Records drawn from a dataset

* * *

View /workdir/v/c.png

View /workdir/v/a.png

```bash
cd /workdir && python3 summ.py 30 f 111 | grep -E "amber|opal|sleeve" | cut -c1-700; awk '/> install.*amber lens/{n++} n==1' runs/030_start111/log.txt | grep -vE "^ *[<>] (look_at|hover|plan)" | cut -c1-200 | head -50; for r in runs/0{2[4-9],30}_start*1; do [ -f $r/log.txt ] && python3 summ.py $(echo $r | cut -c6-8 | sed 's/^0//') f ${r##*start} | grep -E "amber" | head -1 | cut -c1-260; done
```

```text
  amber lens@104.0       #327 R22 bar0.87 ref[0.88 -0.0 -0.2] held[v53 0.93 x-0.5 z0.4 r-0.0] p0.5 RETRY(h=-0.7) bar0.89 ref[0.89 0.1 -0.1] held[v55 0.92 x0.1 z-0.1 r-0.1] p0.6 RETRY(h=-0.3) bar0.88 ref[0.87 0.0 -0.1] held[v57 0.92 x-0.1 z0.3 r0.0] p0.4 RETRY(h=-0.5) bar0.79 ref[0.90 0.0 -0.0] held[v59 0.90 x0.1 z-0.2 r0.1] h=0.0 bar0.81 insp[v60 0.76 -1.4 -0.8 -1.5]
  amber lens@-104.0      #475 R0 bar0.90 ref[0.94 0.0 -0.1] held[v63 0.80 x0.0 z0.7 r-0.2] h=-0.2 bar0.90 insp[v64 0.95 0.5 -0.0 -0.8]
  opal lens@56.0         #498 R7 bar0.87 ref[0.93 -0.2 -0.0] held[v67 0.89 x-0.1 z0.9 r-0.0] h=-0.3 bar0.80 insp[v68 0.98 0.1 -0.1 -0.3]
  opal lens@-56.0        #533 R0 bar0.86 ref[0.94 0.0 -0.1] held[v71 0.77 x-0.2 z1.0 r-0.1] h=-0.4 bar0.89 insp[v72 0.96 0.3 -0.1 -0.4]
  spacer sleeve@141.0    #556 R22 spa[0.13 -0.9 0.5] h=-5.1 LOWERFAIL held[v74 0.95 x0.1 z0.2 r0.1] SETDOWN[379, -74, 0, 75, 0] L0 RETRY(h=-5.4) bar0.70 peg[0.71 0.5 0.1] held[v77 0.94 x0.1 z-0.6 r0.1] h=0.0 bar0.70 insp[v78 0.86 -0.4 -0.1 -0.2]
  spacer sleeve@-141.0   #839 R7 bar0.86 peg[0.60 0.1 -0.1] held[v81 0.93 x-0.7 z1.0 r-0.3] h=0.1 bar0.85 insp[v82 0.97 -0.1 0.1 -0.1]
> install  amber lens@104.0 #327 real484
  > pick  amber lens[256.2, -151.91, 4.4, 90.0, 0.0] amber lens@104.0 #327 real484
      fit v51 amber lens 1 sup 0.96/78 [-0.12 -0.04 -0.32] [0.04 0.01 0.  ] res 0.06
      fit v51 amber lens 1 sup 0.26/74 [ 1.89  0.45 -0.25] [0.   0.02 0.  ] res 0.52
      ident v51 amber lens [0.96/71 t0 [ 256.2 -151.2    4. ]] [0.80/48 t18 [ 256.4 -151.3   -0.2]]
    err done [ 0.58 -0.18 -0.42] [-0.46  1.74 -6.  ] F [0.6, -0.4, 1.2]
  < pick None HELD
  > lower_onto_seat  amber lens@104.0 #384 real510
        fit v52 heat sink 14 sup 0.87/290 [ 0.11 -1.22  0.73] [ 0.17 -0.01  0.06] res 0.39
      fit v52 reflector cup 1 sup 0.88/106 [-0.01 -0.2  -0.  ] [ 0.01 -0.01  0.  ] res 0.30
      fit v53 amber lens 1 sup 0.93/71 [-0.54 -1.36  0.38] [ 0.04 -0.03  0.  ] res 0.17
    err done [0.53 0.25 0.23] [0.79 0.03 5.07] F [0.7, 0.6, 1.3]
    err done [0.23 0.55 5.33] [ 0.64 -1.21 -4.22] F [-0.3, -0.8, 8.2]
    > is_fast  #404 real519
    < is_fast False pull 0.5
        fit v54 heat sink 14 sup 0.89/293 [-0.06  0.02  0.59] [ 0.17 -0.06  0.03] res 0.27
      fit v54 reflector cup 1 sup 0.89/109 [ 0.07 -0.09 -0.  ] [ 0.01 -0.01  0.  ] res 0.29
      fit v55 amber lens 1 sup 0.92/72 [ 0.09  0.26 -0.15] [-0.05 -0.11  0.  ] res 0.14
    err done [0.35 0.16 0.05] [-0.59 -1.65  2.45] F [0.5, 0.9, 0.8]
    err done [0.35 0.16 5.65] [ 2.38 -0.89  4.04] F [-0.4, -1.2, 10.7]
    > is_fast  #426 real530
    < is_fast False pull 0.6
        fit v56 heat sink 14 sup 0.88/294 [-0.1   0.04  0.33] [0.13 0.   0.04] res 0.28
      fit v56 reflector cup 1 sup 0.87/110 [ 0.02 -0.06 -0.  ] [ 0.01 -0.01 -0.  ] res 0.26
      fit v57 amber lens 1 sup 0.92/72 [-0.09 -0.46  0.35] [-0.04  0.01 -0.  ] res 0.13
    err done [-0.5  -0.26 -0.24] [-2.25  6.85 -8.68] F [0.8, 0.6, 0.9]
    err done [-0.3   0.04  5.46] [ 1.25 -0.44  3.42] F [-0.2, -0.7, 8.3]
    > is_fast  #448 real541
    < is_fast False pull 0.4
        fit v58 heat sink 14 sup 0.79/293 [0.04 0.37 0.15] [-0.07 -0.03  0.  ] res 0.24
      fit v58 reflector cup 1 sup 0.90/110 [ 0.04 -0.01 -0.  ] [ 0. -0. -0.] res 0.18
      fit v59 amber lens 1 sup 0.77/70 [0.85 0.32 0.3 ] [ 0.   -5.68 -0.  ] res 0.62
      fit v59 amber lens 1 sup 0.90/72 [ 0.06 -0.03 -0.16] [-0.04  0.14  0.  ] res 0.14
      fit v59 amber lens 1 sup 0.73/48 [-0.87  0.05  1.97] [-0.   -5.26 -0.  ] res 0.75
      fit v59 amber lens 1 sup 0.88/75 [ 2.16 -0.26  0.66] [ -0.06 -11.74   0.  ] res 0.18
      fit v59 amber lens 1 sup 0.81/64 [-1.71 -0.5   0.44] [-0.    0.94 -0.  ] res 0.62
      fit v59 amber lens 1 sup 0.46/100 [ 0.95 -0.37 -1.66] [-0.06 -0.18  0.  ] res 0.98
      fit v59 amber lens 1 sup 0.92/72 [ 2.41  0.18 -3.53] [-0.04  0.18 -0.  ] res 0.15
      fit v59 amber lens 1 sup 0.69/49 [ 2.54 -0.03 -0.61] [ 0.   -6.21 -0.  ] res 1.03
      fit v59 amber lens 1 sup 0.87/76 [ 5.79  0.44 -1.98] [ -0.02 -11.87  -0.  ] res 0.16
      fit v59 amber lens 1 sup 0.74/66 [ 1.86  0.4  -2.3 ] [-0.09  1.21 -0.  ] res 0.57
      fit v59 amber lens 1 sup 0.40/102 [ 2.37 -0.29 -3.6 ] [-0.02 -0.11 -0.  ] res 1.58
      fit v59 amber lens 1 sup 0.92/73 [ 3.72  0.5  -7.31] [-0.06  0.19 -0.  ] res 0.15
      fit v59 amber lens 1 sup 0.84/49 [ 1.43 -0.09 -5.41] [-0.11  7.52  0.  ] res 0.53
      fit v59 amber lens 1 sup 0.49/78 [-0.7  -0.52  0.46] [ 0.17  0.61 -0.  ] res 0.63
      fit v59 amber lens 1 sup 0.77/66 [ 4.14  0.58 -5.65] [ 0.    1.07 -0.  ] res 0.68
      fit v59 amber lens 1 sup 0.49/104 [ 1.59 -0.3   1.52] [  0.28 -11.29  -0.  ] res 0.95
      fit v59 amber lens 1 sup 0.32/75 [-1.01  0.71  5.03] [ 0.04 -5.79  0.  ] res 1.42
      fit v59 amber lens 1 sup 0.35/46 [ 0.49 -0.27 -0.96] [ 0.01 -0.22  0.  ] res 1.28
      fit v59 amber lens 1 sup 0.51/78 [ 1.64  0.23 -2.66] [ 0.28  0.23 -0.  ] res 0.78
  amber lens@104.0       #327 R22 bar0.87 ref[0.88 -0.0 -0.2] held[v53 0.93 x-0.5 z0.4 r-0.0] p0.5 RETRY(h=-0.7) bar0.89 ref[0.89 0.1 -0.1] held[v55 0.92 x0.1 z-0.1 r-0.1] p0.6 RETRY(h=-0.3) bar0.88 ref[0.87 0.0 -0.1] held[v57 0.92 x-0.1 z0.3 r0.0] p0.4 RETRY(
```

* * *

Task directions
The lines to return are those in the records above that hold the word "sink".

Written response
        fit v52 heat sink 14 sup 0.87/290 [ 0.11 -1.22  0.73] [ 0.17 -0.01  0.06] res 0.39
        fit v54 heat sink 14 sup 0.89/293 [-0.06  0.02  0.59] [ 0.17 -0.06  0.03] res 0.27
        fit v56 heat sink 14 sup 0.88/294 [-0.1   0.04  0.33] [0.13 0.   0.04] res 0.28
        fit v58 heat sink 14 sup 0.79/293 [0.04 0.37 0.15] [-0.07 -0.03  0.  ] res 0.24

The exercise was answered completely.